Advanced in vitro exposure systems.

Application of a multi‑layer systems toxicology framework for in vitro assessment of the biological effects of Classic Tobacco e‑liquid and its corresponding aerosol using an e‑cigarette device

7. Sep. 2019

https://doi.org/10.1007/s00204-019-02565-9


Anita R. Iskandar, Filippo Zanetti, Diego Marescotti, Bjorn Titz, Alain Sewer, Athanasios Kondylis, Patrice Leroy, Vincenzo Belcastro, Laura Ortega Torres, Stefano Acali, Shoaib Majeed, Sandro Steiner, Keyur Trivedi, Emmanuel Guedj, Celine Merg, Thomas Schneider, Stefan Frentzel, Florian Martin, Nikolai V. Ivanov, Manuel C. Peitsch, Julia Hoeng


Philip Morris International R&D, Philip Morris Products S.A., Quai Jeanrenaud 5, 2000 Neuchâtel, Switzerland

Previous experimental setups shows the effects of e-liquids on cell viability (first layer), followed by investigating the potential mechanisms of toxicity elicited by e-liquids (second layer) and finally assessing the impacts of aerosols (third layer). In this present work shows how the three-layer framework is leveraged to evaluate the potential toxicity and biological effects of the MESH Classic Tobacco and Base e-liquids/aerosols compared with those of 3R4F CS.

 

Abstract
We previously proposed a systems toxicology framework for in vitro assessment of e-liquids. The framework starts with the first layer aimed at screening the potential toxicity of e-liquids, followed by the second layer aimed at investigating the toxicity-related mechanism of e-liquids, and finally, the third layer aimed at evaluating the toxicity-related mechanism of the corresponding aerosols. In this work, we applied this framework to assess the impact of the e-liquid MESH Classic Tobacco and its aerosol compared with that of cigarette smoke (CS) from the 3R4F reference cigarette.
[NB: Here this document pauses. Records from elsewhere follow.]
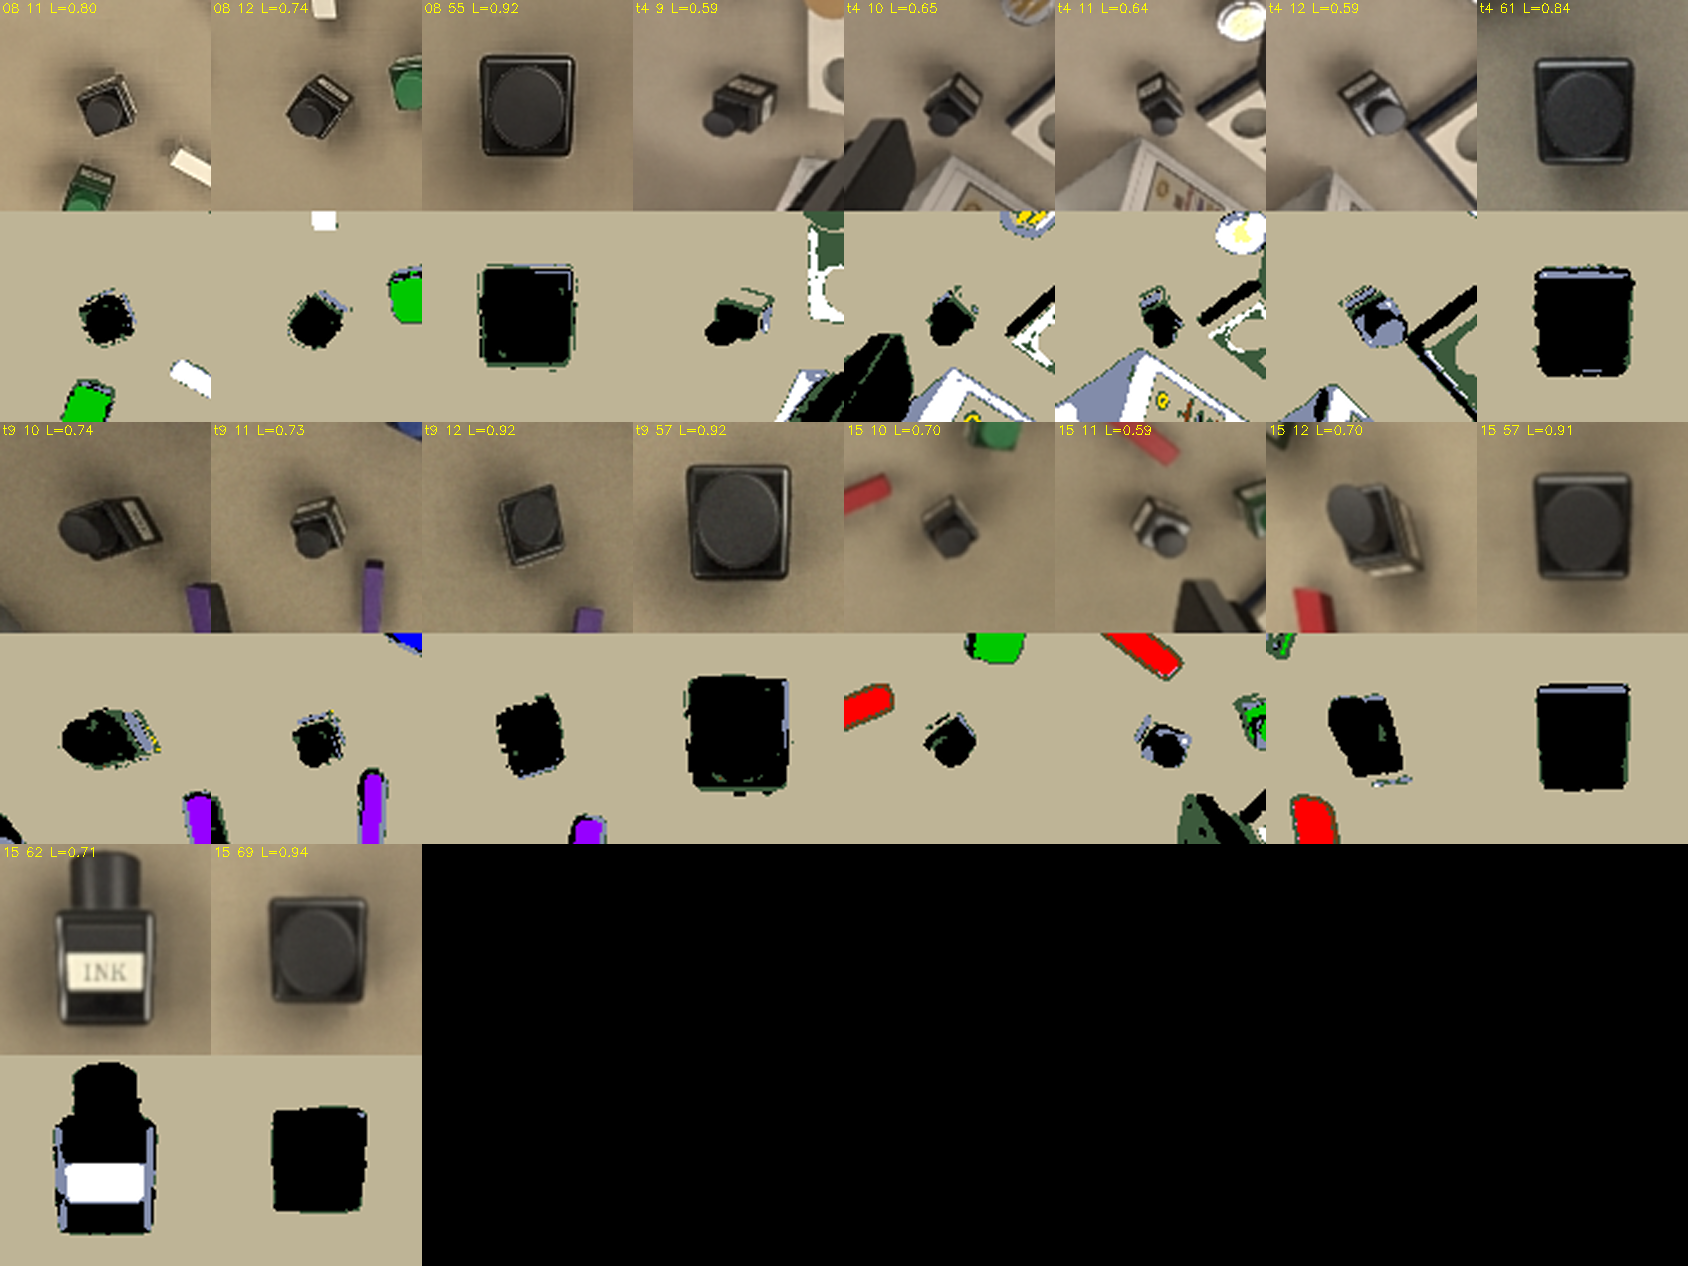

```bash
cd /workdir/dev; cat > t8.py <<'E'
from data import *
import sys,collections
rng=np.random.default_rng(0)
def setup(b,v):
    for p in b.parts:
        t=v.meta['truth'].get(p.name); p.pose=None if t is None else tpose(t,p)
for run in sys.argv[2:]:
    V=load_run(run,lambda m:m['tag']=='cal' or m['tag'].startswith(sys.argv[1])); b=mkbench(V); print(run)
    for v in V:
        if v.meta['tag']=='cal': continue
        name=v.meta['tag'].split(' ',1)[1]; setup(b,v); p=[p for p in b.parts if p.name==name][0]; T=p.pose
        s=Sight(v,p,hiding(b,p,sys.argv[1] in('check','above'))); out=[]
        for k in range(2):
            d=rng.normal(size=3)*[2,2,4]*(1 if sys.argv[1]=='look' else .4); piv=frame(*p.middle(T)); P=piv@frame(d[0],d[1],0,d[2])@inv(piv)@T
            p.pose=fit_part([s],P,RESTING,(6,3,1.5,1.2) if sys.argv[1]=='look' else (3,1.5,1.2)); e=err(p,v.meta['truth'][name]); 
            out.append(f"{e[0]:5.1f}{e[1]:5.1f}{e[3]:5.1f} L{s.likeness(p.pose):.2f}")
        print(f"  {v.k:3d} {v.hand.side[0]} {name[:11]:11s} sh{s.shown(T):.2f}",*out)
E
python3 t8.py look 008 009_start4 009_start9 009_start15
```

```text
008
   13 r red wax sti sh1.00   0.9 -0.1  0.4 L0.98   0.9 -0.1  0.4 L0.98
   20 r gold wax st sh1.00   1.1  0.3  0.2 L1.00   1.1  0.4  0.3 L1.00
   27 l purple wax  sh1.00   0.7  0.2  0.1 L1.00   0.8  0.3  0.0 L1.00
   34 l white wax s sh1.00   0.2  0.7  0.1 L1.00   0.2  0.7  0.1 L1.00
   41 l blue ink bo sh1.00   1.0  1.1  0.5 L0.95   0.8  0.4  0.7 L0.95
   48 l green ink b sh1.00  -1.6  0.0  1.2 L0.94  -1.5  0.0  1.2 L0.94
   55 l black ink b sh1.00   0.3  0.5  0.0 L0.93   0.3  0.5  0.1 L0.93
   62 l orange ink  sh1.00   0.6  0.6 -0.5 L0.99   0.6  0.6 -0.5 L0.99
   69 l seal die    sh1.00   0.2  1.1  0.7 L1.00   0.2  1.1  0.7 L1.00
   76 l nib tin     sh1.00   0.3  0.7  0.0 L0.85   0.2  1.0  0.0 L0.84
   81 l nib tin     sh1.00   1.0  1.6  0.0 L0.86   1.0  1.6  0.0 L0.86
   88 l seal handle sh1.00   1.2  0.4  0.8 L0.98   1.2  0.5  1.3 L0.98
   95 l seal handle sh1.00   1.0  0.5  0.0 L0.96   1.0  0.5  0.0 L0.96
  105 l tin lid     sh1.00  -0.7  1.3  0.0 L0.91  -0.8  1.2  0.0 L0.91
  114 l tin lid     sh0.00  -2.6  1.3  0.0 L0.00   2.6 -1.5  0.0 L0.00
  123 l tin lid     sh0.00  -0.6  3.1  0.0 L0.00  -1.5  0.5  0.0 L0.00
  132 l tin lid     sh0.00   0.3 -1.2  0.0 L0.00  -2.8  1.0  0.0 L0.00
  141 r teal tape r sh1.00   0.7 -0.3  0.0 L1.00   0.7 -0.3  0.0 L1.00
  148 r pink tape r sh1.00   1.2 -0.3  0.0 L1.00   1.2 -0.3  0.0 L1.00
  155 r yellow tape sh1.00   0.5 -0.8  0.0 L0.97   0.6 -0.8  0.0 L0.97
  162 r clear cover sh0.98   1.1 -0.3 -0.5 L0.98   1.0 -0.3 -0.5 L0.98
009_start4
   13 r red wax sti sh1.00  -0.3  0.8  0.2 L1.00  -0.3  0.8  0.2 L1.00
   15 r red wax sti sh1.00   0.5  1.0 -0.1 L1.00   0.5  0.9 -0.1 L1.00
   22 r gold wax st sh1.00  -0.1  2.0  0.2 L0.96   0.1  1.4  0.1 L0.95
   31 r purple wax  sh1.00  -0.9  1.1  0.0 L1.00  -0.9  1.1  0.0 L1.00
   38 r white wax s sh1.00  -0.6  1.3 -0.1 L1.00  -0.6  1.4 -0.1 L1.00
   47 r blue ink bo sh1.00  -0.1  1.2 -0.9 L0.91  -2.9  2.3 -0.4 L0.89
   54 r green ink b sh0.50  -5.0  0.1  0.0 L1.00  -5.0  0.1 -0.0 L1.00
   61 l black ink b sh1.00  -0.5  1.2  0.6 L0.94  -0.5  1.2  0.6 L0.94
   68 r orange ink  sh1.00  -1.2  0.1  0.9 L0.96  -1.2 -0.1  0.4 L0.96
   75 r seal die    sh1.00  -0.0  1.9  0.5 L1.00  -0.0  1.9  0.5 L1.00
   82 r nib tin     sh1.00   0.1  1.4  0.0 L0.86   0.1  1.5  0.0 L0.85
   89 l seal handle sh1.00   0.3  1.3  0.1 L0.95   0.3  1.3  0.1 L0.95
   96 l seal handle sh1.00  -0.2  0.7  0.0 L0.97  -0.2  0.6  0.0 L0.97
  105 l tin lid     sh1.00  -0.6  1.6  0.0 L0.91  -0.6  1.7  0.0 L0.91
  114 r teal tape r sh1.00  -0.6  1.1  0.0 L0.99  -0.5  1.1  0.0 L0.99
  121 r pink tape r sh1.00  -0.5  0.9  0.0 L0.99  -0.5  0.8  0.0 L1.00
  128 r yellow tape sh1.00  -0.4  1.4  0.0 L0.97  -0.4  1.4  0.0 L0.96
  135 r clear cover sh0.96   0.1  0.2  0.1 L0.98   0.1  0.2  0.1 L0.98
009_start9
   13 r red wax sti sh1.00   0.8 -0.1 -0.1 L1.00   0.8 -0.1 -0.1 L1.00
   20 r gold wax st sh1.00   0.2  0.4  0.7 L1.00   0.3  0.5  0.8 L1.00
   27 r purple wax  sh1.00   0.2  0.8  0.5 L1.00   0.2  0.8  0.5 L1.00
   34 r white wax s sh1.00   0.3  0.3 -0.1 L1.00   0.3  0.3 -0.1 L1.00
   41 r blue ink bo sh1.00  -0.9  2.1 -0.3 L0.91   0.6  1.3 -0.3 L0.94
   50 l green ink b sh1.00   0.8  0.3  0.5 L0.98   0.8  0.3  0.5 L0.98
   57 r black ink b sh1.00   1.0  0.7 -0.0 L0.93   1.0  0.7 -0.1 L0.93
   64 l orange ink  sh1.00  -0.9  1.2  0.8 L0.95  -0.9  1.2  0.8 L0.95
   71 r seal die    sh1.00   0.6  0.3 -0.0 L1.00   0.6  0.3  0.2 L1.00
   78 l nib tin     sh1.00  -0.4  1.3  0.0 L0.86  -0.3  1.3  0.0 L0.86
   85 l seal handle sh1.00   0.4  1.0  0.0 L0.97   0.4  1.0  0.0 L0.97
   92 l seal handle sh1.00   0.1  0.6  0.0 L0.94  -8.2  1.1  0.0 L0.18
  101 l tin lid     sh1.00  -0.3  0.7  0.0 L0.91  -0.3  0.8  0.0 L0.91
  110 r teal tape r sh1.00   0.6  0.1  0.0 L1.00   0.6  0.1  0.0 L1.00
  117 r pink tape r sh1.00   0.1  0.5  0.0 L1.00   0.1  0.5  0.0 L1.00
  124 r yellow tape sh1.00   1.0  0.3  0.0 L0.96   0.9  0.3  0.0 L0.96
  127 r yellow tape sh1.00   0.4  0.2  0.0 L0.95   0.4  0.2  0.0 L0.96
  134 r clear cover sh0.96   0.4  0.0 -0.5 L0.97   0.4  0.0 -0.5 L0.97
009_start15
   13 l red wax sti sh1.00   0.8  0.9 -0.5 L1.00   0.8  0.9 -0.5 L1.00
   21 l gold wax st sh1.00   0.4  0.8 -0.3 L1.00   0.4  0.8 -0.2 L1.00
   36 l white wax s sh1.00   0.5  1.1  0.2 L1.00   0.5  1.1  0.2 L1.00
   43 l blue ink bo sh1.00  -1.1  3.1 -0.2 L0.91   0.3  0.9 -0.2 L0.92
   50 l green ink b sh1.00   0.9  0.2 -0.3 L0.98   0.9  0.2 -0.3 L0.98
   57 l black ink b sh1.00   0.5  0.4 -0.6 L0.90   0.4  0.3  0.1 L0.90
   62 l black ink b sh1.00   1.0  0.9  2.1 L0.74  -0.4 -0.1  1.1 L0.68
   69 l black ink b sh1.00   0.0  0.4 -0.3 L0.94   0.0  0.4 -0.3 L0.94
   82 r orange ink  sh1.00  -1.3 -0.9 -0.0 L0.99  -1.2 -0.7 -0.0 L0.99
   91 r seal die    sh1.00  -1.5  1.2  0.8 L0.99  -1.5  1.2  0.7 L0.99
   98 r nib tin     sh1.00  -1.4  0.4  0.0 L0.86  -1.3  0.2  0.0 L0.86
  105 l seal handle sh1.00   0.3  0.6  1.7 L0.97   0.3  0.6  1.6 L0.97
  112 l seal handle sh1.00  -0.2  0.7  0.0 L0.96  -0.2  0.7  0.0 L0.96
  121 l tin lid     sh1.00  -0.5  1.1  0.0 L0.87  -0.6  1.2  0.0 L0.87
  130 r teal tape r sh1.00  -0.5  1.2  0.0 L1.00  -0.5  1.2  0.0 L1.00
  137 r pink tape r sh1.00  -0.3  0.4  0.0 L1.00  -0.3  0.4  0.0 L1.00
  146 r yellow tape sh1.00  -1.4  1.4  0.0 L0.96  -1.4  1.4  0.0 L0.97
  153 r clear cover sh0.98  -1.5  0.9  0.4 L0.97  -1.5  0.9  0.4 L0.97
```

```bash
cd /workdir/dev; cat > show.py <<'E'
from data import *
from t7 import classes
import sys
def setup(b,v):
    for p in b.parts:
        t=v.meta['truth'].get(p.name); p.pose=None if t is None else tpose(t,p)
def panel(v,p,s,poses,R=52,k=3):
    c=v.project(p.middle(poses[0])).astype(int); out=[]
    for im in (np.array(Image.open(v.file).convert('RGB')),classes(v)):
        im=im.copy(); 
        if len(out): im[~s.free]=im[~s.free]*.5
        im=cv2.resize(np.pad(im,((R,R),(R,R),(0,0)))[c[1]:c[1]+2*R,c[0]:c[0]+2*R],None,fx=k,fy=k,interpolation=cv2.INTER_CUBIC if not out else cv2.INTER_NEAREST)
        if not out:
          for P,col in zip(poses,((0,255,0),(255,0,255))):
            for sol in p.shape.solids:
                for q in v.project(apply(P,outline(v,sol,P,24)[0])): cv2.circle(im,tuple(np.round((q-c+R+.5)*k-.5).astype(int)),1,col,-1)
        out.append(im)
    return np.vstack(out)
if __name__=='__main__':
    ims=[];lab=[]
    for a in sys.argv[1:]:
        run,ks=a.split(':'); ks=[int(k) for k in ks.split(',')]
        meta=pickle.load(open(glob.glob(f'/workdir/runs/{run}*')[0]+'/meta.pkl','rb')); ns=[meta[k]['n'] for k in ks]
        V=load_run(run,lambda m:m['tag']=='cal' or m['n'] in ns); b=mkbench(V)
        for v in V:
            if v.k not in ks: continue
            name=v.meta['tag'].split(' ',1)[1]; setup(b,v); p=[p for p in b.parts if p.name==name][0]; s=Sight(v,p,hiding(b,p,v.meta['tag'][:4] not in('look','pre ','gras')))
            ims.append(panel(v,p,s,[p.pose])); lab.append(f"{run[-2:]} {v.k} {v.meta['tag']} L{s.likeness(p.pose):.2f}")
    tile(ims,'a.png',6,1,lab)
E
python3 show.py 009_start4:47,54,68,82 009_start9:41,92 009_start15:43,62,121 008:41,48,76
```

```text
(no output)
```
In the first layer, we evaluated the cytotoxicity profile of the MESH Classic Tobacco e-liquid (containing humectants, nicotine, and flavors) and its Base e-liquid (containing humectant and nicotine only) in comparison with total particulate matter (TPM) of 3R4F CS using primary bronchial epithelial cell cultures. In the second layer, the same culture model was used to explore changes in specific markers using high-content screening assays to identify potential toxicity-related mechanisms induced by the MESH Classic Tobacco and Base e-liquids beyond cell viability in comparison with the 3R4F CS TPM-induced effects. Finally, in the third layer, we compared the impact of exposure to the MESH Classic Tobacco or Base aerosols with 3R4F CS using human organotypic air–liquid interface buccal and small airway epithelial cultures. The results showed that the cytotoxicity of the MESH Classic Tobacco liquid was similar to the Base liquid but lower than 3R4F CS TPM at comparable nicotine concentrations. Relative to 3R4F CS exposure, MESH Classic Tobacco aerosol exposure did not cause tissue damage and elicited lower changes in the mRNA, microRNA, and protein markers. In the context of tobacco harm reduction strategy, the framework is suitable to assess the potential-reduced impact of electronic cigarette aerosol relative to CS.